I have been designing and making home products from Portuguese cork since 2004. As my practice evolves, I discover layer after layer of physical potential and environmental value. The cork granules, sheets, and blocks that I use in my furniture are made from the waste of wine-stopper production. It performs in ways no other natural material can, defying user expectations of object interaction. This is exciting of course, but equally so is the story of how this material comes to be.

This summer, I was invited for my second trip to Portugal by Cortiçeira Amorim—the world’s leading producer of cork products—to document the entire process of cork production, from harvest to reuse. I was familiar with the origin of the material as the bark of the cork oak (Quercus suber), harvested in nine-year cycles, but I had never seen the harvest first hand.
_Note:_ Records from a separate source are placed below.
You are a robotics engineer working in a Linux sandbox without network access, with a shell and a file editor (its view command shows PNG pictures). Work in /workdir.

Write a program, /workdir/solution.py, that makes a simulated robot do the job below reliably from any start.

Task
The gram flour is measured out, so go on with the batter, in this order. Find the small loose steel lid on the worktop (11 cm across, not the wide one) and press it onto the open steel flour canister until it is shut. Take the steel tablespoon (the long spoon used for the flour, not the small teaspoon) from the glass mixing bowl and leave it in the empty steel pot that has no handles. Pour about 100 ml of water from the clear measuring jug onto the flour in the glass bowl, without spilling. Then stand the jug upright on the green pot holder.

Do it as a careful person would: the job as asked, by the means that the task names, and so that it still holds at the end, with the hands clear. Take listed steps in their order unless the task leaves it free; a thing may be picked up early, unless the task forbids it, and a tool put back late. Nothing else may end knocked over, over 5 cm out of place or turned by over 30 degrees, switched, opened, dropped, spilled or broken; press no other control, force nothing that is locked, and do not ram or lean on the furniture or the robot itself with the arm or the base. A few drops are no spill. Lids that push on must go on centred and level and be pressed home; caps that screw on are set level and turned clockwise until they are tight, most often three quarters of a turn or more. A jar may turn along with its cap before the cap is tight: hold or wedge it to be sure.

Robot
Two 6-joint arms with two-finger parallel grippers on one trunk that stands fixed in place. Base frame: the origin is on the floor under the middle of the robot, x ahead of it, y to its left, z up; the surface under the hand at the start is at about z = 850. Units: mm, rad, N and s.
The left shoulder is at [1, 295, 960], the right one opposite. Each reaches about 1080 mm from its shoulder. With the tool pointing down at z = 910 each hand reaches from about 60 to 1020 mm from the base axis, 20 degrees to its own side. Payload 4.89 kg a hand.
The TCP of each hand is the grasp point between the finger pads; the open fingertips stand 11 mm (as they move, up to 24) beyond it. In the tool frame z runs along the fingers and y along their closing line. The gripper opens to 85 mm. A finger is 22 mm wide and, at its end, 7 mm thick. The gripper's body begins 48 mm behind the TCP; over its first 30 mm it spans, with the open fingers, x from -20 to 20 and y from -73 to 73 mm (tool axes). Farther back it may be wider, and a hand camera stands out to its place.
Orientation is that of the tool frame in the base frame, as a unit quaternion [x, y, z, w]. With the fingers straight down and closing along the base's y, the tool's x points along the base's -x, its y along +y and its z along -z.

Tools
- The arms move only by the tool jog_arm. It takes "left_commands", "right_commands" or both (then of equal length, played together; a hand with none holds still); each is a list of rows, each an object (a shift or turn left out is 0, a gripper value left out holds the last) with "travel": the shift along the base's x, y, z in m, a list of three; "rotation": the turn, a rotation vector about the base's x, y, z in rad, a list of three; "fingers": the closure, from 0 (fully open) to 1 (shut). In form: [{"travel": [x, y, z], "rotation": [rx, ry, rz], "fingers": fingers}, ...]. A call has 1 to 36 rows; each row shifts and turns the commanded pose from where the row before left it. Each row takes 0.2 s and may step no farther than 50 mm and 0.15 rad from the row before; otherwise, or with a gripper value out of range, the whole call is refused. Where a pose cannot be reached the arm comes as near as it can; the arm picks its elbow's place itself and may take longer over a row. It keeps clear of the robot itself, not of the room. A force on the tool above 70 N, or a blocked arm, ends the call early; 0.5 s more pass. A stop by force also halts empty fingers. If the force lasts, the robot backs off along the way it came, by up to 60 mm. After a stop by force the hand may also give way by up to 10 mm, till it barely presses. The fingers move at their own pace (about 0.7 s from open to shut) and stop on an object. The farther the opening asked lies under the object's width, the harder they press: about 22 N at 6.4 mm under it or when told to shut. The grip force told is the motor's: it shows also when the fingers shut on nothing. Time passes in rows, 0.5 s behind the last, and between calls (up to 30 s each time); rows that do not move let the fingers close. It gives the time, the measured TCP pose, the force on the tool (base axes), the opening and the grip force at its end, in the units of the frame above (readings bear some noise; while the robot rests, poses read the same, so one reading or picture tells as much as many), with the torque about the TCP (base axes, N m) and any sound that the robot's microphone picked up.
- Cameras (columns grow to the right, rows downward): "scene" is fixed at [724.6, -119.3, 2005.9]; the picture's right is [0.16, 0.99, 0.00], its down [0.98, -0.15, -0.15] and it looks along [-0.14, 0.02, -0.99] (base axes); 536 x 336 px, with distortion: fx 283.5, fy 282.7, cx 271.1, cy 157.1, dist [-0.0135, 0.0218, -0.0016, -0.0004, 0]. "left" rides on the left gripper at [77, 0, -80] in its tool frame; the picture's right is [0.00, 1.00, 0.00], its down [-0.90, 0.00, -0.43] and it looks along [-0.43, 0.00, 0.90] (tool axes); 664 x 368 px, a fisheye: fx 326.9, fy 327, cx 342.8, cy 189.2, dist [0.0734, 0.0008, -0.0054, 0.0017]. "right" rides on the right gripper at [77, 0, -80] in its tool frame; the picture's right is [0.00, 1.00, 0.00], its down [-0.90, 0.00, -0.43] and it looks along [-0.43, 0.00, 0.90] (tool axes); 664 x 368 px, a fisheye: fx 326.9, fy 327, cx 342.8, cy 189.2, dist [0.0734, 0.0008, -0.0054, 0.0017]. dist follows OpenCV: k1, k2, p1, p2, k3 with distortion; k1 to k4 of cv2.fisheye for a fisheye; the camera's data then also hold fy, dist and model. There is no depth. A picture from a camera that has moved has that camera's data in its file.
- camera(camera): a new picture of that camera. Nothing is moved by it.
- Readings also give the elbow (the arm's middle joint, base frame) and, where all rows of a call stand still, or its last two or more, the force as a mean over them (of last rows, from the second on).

In Portuguese cork I found an industry with such a healthy structure that it serves as a model for how we could source natural materials in general. The cork industry reaps profit from a natural resource and improves the environment in doing so. Every year, 14 million tons of carbon is captured by the Earth’s cork oaks. Dozens of endangered species, such as the Iberian lynx and the Spanish imperial eagle, are given habitats to thrive. And the material itself is used in endless cycles of reuse, adding value at every turn.

Below, a photographic journey through the process:

Two harvesters, or descortiçadores, denuding a tree in 2 pieces. These men are highly skilled, and compensated for the craft they have inherited.

Two descortiçadores in a tree. You can see pieces falling to the ground.

A freshly harvested tree. The last digit of the harvest year is painted on the trunk to indicated when the next harvest can happen.

The staging area of freshly harvested cork.

Awaiting boiling, trimming, and sorting before bottle stoppers are punched out.

Making wine stoppers.

 

Cork flooring made from the waste material from wine stopper production.

Cork dust, unusable for upcycling, becomes biomass that powers the various cork production facilities and factories. Some factories are 90% powered by this biomass.